Яльмар Свэн обрадовался, когда врач в рудничной больнице Айсфиорда сказал ему, что его нога будет не хуже, чем прежде, перелом сросся удачно. От радости Свэн даже поцеловал врача, когда тот наклонился к нему для осмотра. Это было так удивительно, что врач в испуге отпрянул. Он не привык к подобному проявлению чувств. Его пациентами были шахтеры с переломами рук и ног да изредка обмороженные охотники, им было не до восторгов. Их эмоции редко простирались дальше того, чтобы на радостях выпить лишний стаканчик аквавит.

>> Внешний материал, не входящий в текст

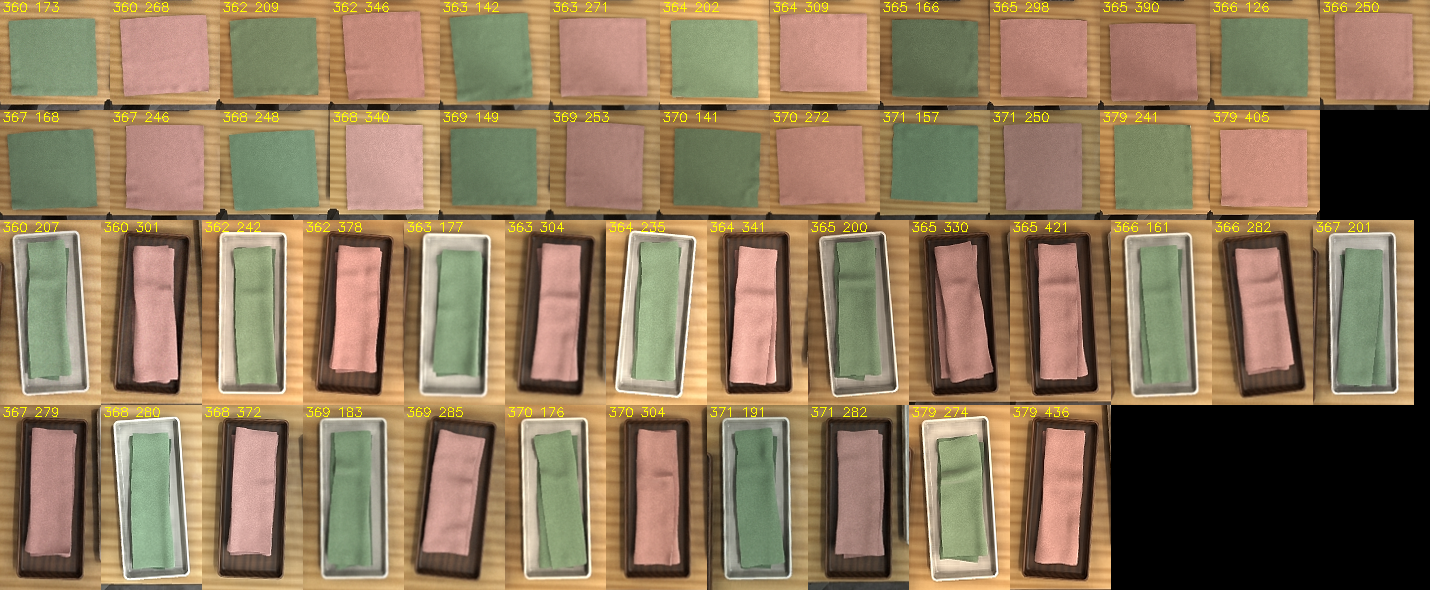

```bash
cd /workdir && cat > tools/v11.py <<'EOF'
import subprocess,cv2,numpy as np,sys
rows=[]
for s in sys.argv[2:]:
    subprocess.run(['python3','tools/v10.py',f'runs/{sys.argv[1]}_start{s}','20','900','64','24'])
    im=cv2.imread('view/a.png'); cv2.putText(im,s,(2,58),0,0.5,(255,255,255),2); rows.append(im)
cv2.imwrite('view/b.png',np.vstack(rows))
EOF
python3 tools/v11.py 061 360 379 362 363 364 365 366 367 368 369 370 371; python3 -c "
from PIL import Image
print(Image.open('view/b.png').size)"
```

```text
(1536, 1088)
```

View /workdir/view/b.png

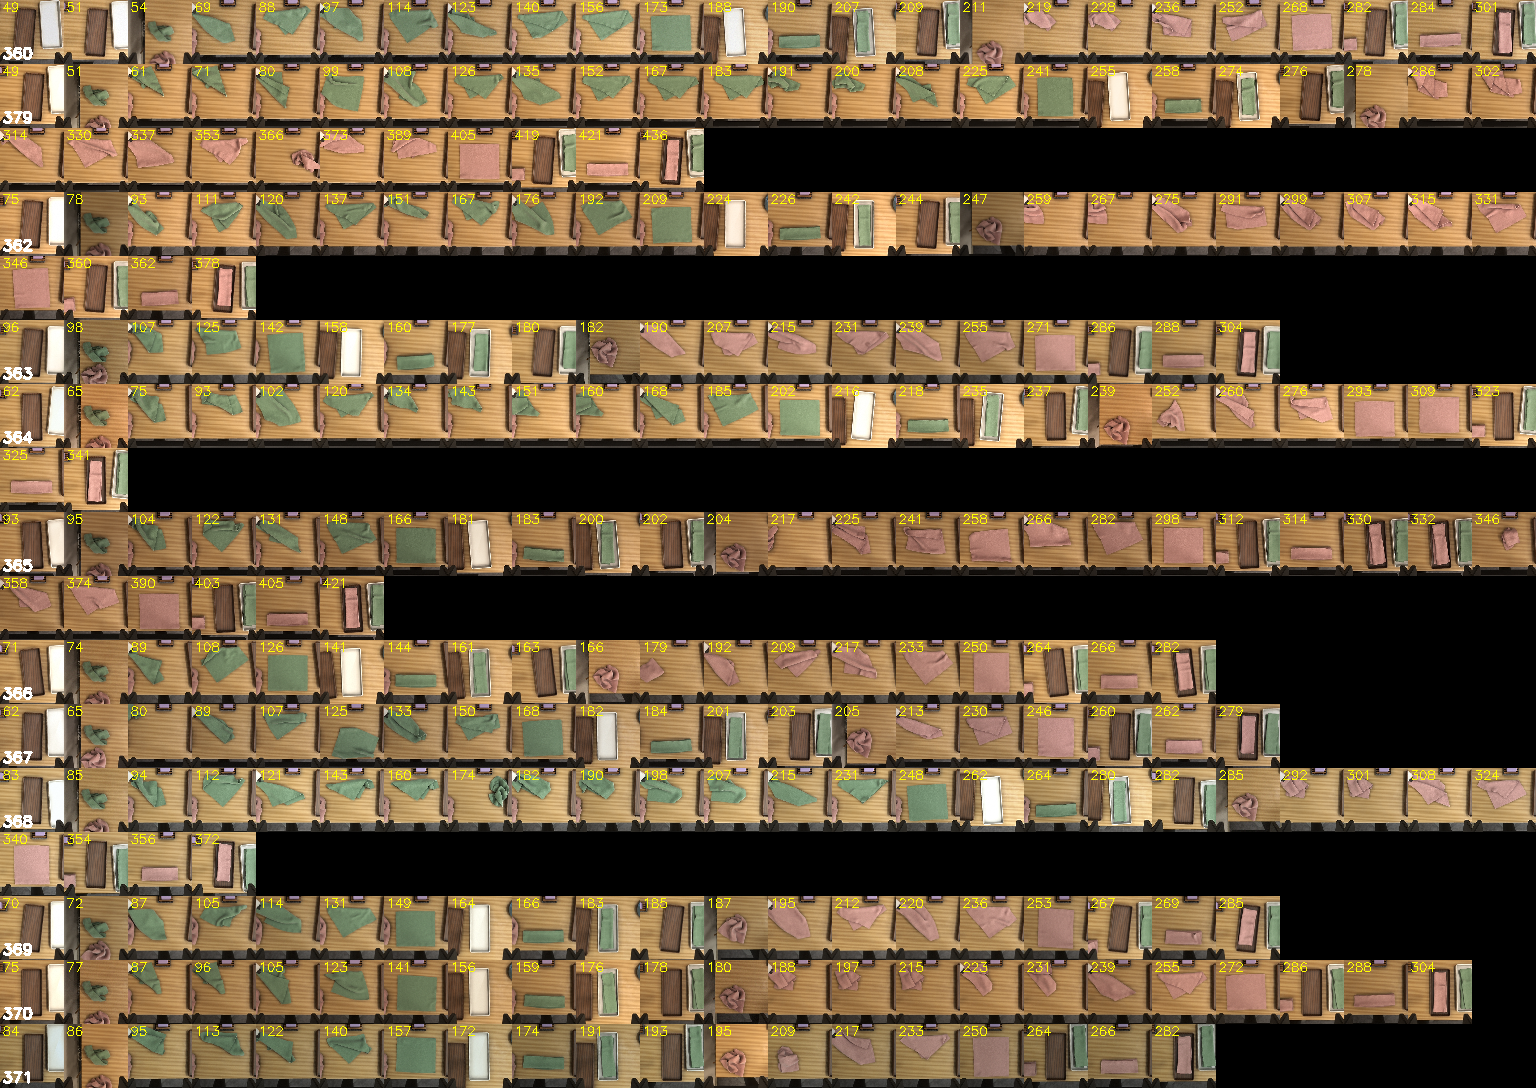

Все знали Свэна за неповоротливого даже ленивого увальня, не понимающего жизни, но тут он воспрянул духом и показал себя с неожиданной стороны. Его жизнь оказалась богатой настоящими приключениями и опытом. Он рассказал своим соседям по палате не меньше сотни интересных историй. Все они были несколько своеобразны. Героем в каждой из них был простой человек, добивающийся правды в этом мире, где найти ее не так-то просто. Все его герои сильно отдавали душком революции. Они высказывали идеи, о каких тут, на Свальбарде, знали только понаслышке, от людей, читавших газеты.
К концу второго месяца, чтоСвэн лежал в больнице, мир стало лихорадить от события, может быть, и не такого уж значительного, но привлекшего к себе внимание самых различных слоев общества: газеты мира были заполнены трагедией экипажа дирижабля «Италия», исчезнувшего в высоких широтах Арктики. Этой историей интересовались ученые, конструкторы, летчики, моряки, путешественники, радиотехники, искатели приключений и творцы сенсаций всякого рода — журналисты. Эхо этого события слышалось по всей Европе, от Москвы до Рима. К берегам Шпицбергена прибыли спасательные экспедиции из Италии, Швеции, Финляндии и Франции. Но попытки кораблей и самолетов снять остатки экипажа «Италия» с льдины, дрейфовавшей выше восемьдесят первого градуса Северной широты, были безуспешны. Единственным, кого удалось снять со льда шведскому летчику Лундборгу, был начальник экспедиции на «Италии» и конструктор самого дирижабля итальянский генерал Умберто Нобиле. При второй попытке сесть на льдину Лундборг разбил свой «Фоккер». Пропала в ледяной пустыне и пешеходная группа, давно уже отправившаяся к материку, чтобы дать знать о местонахождении потерпевших дирижаблекрушение. Эту группу, в составе итальянских морских офицеров Цаппи и Мариано, повел шведский физик Финн Мальмгрен. Они ушли к земле задолго до того, как юный советский радиолюбитель уловил в эфире сигналы бедствия Нобиле и первым дал миру координаты дрейфующей тюрьмы экипажа «Италия».